BELGIUM : BELGIUM PROTESTS AT FRANCE'S REFUSAL TO ALLOW BELGIAN POLICE ENTRY INTO FRANCE TO PURSUE CRIMINALS
Record ID:
649443
BELGIUM : BELGIUM PROTESTS AT FRANCE'S REFUSAL TO ALLOW BELGIAN POLICE ENTRY INTO FRANCE TO PURSUE CRIMINALS
- Title: BELGIUM : BELGIUM PROTESTS AT FRANCE'S REFUSAL TO ALLOW BELGIAN POLICE ENTRY INTO FRANCE TO PURSUE CRIMINALS
- Date: 21st April 1995
- Summary: MENEN, ON BELGIAN-FRENCH BORDER (APRIL 21, 1995) (REUTERS) SV CARS CROSSING ONTO FRENCH TERRITORY 0.04 SV FRENCH AND BELGIAN FLAGS 0.08 SV FRENCH BORDER POLICEMAN STOPPING CAR AND CHECKING DRIVER'S DOCUMENTATION 0.30 YPRES BELGIUM (APRIL 21, 1995) (REUTERS) SV PRESS CONFERENCE 0.38 SV BELGIAN INTERIOR MINISTER JOHAN VANDE LANOTTE SAYING HE HAS COMPLAINED TO FRANCE ABOUT ITS DECISION (FRENCH) 0.59 SV CAMERA OPERATORS 1.01 SCU VANDE LANOTTE SAYING HE FEELS BETRAYED BY THE FRENCH (ENGLISH) 1.28 BRUSSELS, BELGIUM (APRIL 21, 1995) (REUTERS SCU BELGIAN MINISTER FOR EUROPEAN AFFAIRS AND HEAD OF SCHENGEN SECRETARIAT ROBERT URBAIN SPEAKING (ENGLISH) 2.00 SEQUENCE 8 transcript: URBAIN :"THEY'VE PROBABLY FORGOTTEN OR DIDN'T REALISE THAT WHEN THEY SIGNED THEY WOULD HAVE TO MODIFY SOME LAWS ON FRENCH REPUBLIC AND OF COURSE THEY ARE ACTUALLY NOT IN THE POSITION TO FULLY RESPECT THEIR AGREEMENT . THE SCHENGEN AGREEMENT" MENEN, ON BELGIAN-FRENCH BORDER, BELGIUM (APRIL 21, 1995) (REUTERS) SV VARIOUS OF CARS CROSSING ONTO FRENCH TERRITORY 2.11
- Embargoed: 6th May 1995 13:00
- Keywords:
- Location: MENEN, YPRES AND BRUSSELS, BELGIUM
- Country: Belgium
- Topics: Crime,General,Politics
- Reuters ID: LVAA6YL1BY7EBWBJ584LGJOXNJ53
- Story Text: Belgium formally protested to France on Friday (April 21) after its police were refused entry into France to pursue suspected criminals.
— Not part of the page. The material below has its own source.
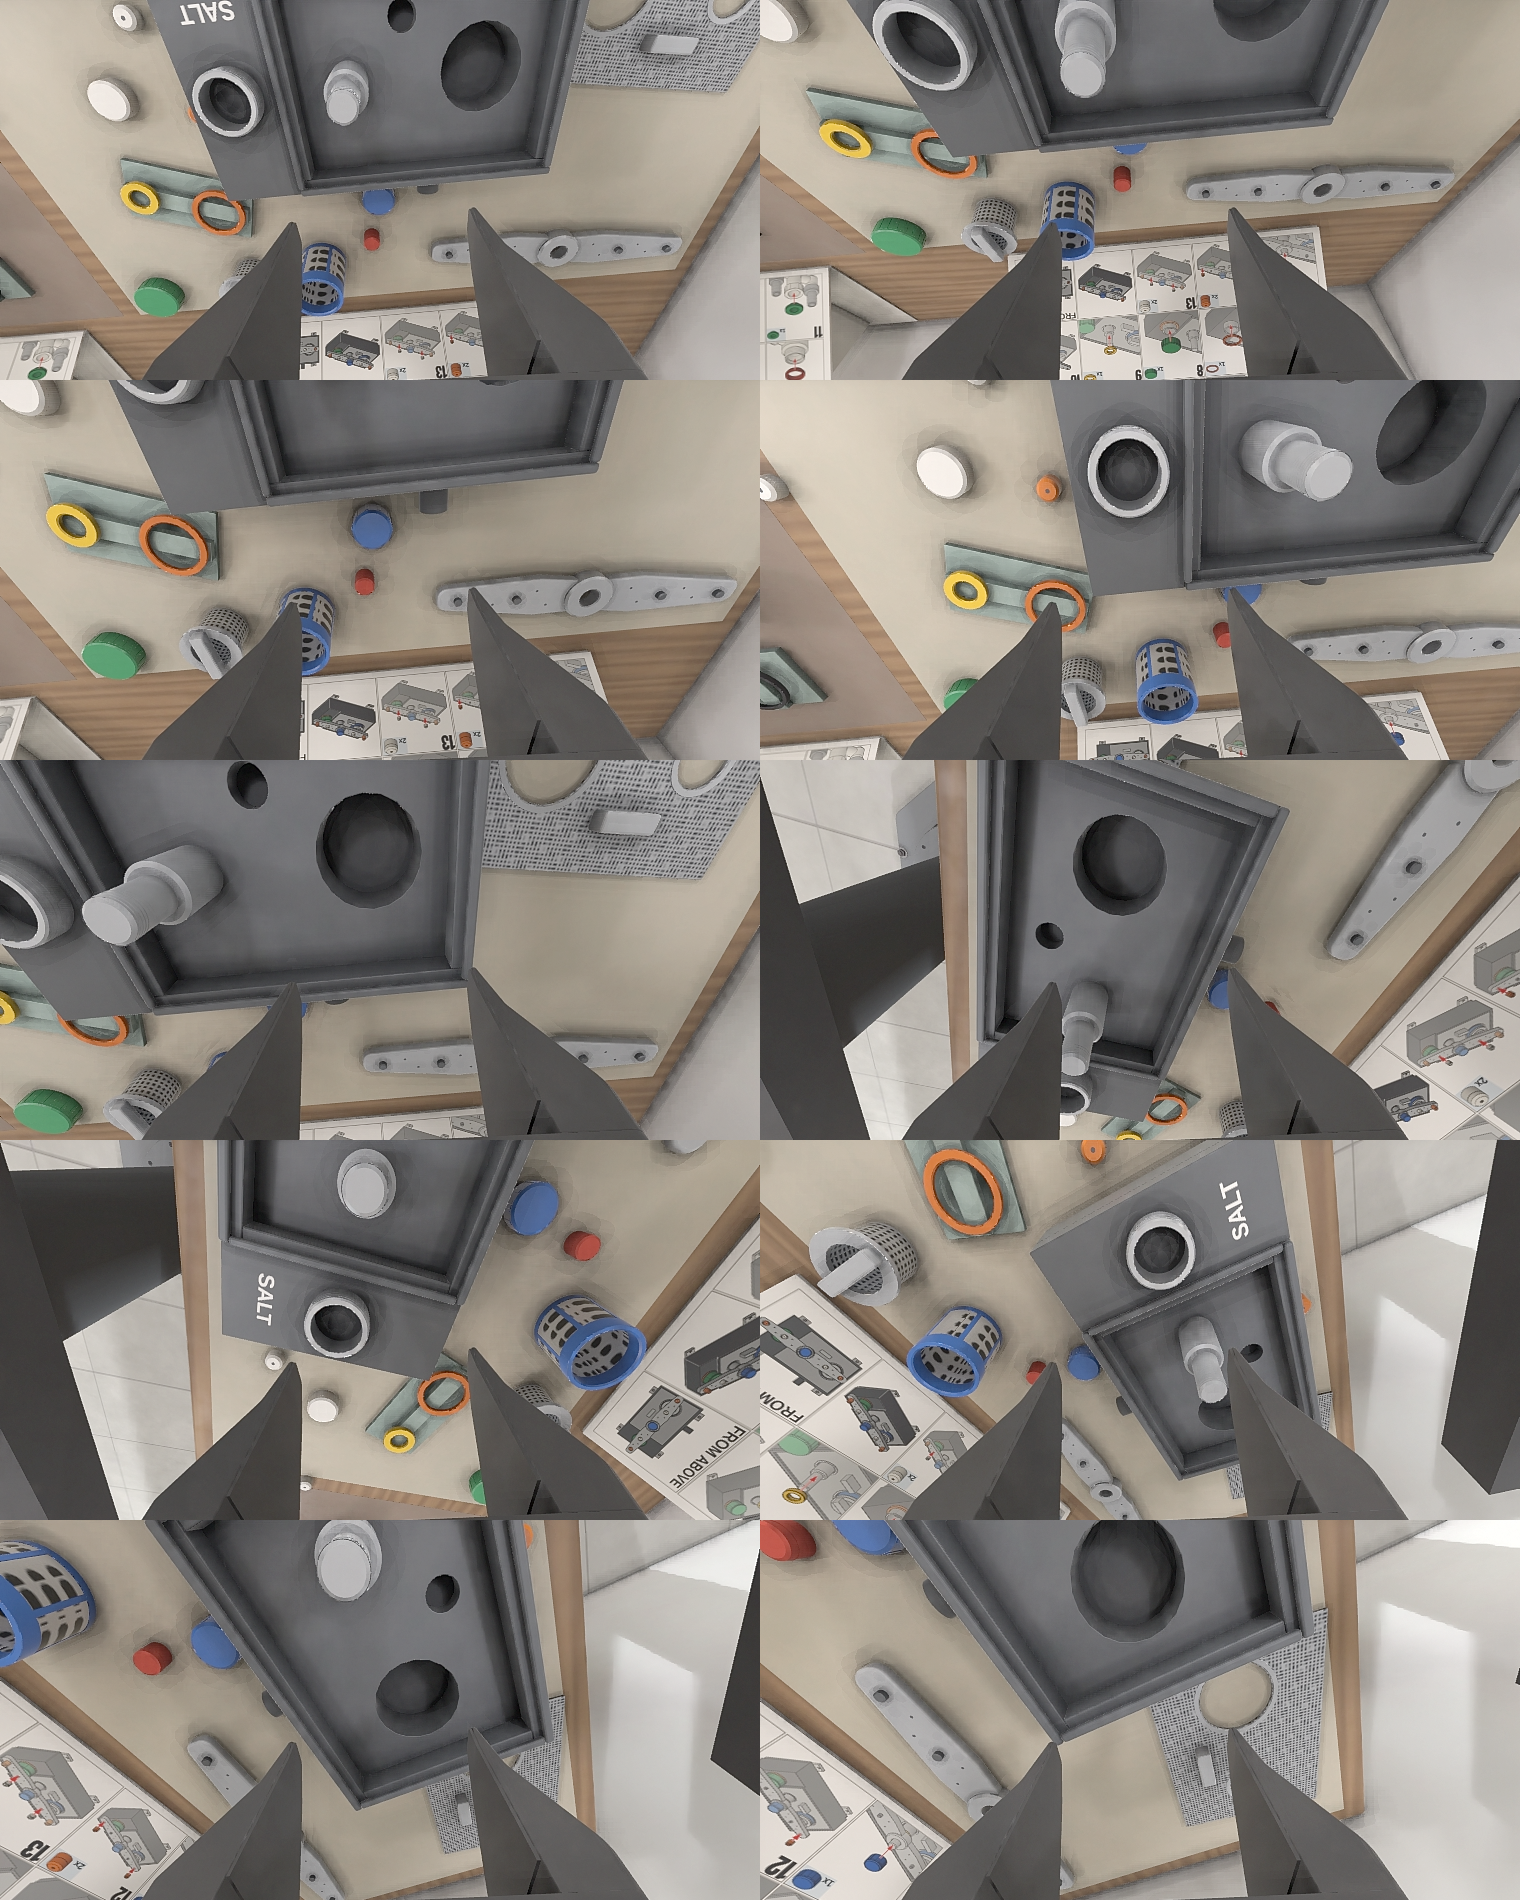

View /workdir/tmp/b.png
Interior Minister Johan Vande Lanotte told a news conference he was sending a letter to his French counterpart Charles Pasqua to protest at France's unilateral violation of a European open-border convention.
He also said Belgium had suspended a 1964 agreement allowing French customs officials to enter Belgium and question suspected French drug smugglers.
"I hope that Pasqua will change his mind as soon as possible," Vande Lanotte said at a news conference in Ypres, where France and Belgium signed a police cooperation agreement in March.
The issue will be discussed at a ministerial meeting on April 28 in Brussels under the Schengen agreement, he added.
France acknowledged on Friday that it had barred Belgian and German police from pursuing suspected offenders onto its soil under the agreement and said French law must be changed first.
Belgium is angry that France is apparently going back on earlier promises. Vande Lanotte cited a couple of French government statements, one from 1990, that allowed Belgian police to pursue suspected offenders on French territory.
Belgian European Affairs Minister Robert Urbain, who currently heads the secretariat overseeing the Schengen accord, said that the French were not in a constitutional position to fully honour their commitments - referring to a lower court decision by a French judge prohibiting foreign police on French soil.
"They (the French) had probably forgotten, or did not realise when they signed the accord that they would have to modify some French laws," he said.
A French Interior Ministry official said the convention abolishing frontier controls among seven European Union states, which took effect on March 26, was still in a three-month trial phase and the government was studying its impact.
Pasqua told Reuters in an interview last week that the right of hot pursuit for foreign police would require a change in French legislation, which should be adopted by the end of 1995.
"But we will never accept the direct intervention of foreign policemen on our soil without being accompanied by French police," he said.
A recent study by Belgian criminologist Brice De Ruyver said there had been a wave of thefts blamed on French criminals in the West Flanders region of Belgium since the mid-1980s.